Why I’m Sitting Out The Eclipse

Everyone is fully hyped about the eclipse today.

Everyone except for yours truly.

I’m sitting this one out.

Been there, burned out my irises and came back to talk about it.

Let me explain.

Like many of you, I was jazzed the last time the great eclipse show came into town. I was out there with the rest of the jabronis in the parking lot at work, peering up at the heavens. Someone handed me a sheet, some kind of film, and I looked up, saw a very non-exciting circle with part of it shaded it and the rest of it blazing bright.

In hindsight, it might’ve been Saran Wrap I was looking through.

My eyes began hurting immediately. In my head, I could hear a voice of a news person saying “whatever you do, make sure you are looking through approved filter to view the eclipse.”

There is no way the person who handed me the sheet made sure the sheet was NASA approved. They could barely do their job.

The thought of this made my eyes hurt even more. Like a deep soreness I’d never felt before. It’s possible I did permanent damage to my eyes. And for what? Was I a better person after watching the eclipse with my own two eyes? No, I was still a mostly horrible human being.

Then I read about a rapper, an up and coming rapper who stared at the eclipse with no protection, and did permanent damage to his eyes. And my eye pain went up a few notches quickly. I was going to be blind soon.

And all of this because I didn’t stop to make sure the filter was a NASA approved space safety sheet of plastic.

The panic reminded me of a time when someone I worked with offered to take me up in a plane. He was training to be a flight instructor. I was younger and dumb. The same dumb I was when watching the last eclipse.
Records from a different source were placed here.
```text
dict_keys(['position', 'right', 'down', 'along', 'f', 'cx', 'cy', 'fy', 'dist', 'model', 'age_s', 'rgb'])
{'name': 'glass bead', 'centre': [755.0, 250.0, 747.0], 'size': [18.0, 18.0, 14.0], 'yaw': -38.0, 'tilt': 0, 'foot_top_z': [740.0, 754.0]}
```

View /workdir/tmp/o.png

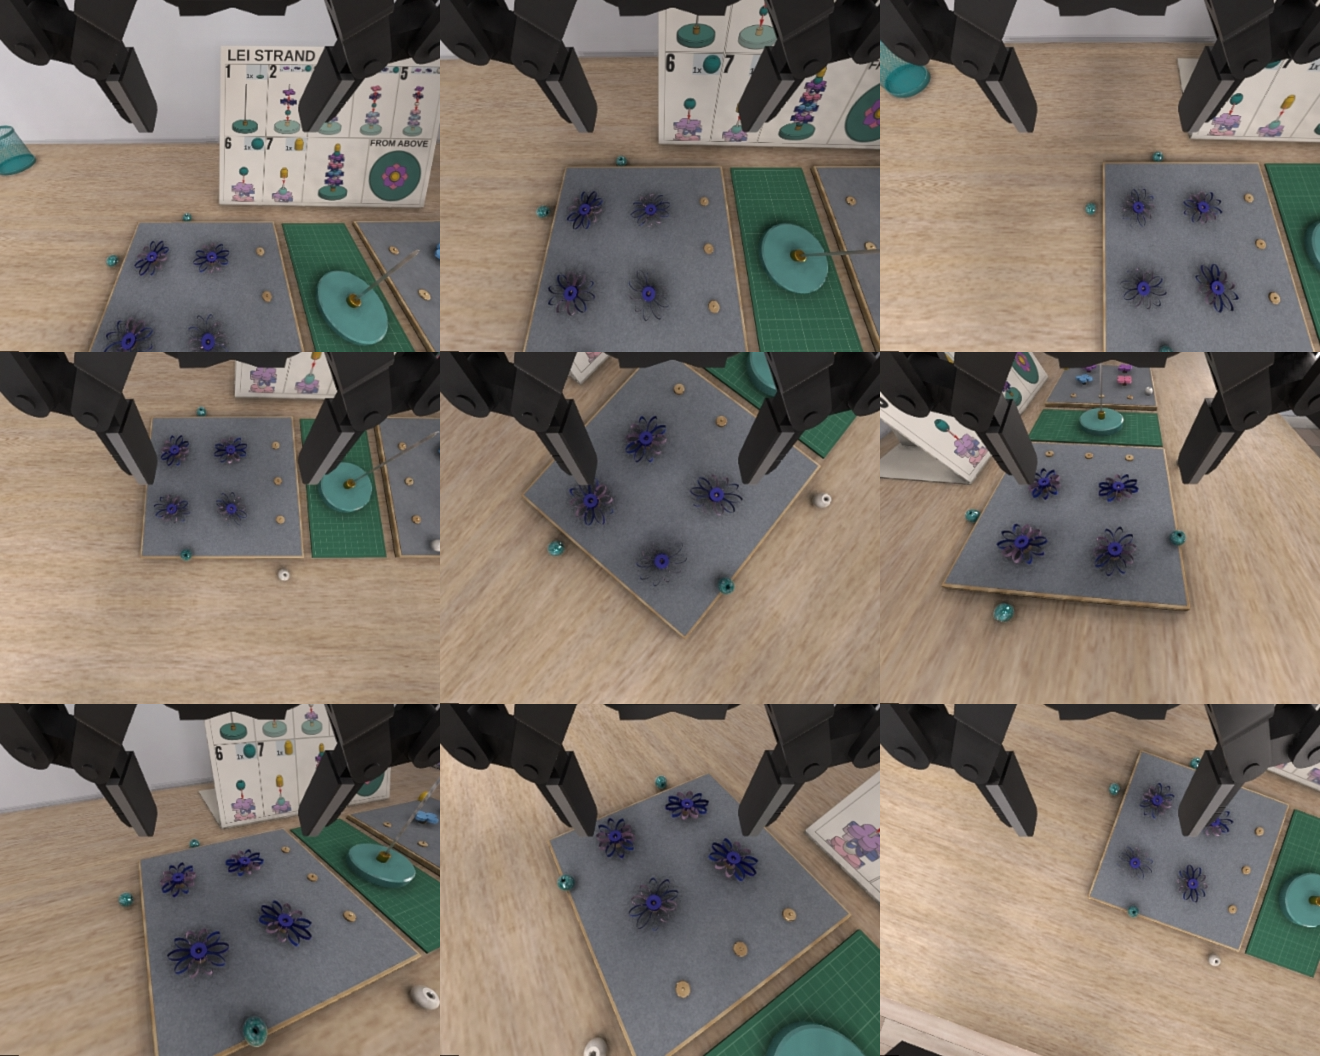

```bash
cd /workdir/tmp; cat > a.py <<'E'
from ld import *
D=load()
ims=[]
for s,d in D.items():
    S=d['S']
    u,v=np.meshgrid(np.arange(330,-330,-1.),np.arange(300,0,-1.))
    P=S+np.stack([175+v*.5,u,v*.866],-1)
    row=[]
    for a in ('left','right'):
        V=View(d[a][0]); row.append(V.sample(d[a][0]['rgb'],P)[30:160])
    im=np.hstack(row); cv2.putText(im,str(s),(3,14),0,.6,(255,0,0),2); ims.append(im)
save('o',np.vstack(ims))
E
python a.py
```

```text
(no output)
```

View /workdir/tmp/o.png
I remember getting up to cruising altitude and not feeling safe or stable. The window was open and there was a screen between me and the earth. And the pilot, I remember thinking this guy can’t even space out his appetizers to come out before people’s entrees, why did I trust him with my life.

I have not been in a small plane since. But it was that same panic that set in.

But I guygress.

I went to my optometrist. He examined my eyes. And he gave me the bad news.

“Your eyes are fine. You’re just nuts.”

He went on to say they had been talking and trying to figure out how long it would take someone to stare at the eclipse and do permanent damage. I think he had estimated at least a few minutes. But still, any kind of exposure could be potentially blinding.

When I was just a kid, my mom and I watched out our kitchen window and saw Haley’s Comet. It won’t be back for another 72 years and I remember crying that my Mom might not be around when it comes back. But you know what, if I hadn’t seen Haley’s Comet, my life would be no different. Regardless of whether I saw that really rare cosmic event, no change in my life. It wasn’t even that spectacular, it was just a ball of white light in the sky. To be honest, I’m. not even convinced what we saw was even Haley’s Comet and not a cloud. But at least we weren’t sacrificing our sight to watch it.

The idea of possibly hurting your eyes to watch something that isn’t even that interesting in the first place is bonkers. Don’t do it. Don’t be another sheep, flocking to the bright flame of cultural vapidity. Regardless of whether you look at the eclipse through Government Issued and Approved glasses or some NASA gamma ray tested filter, trust me, you will still be the same old horrible person you were before.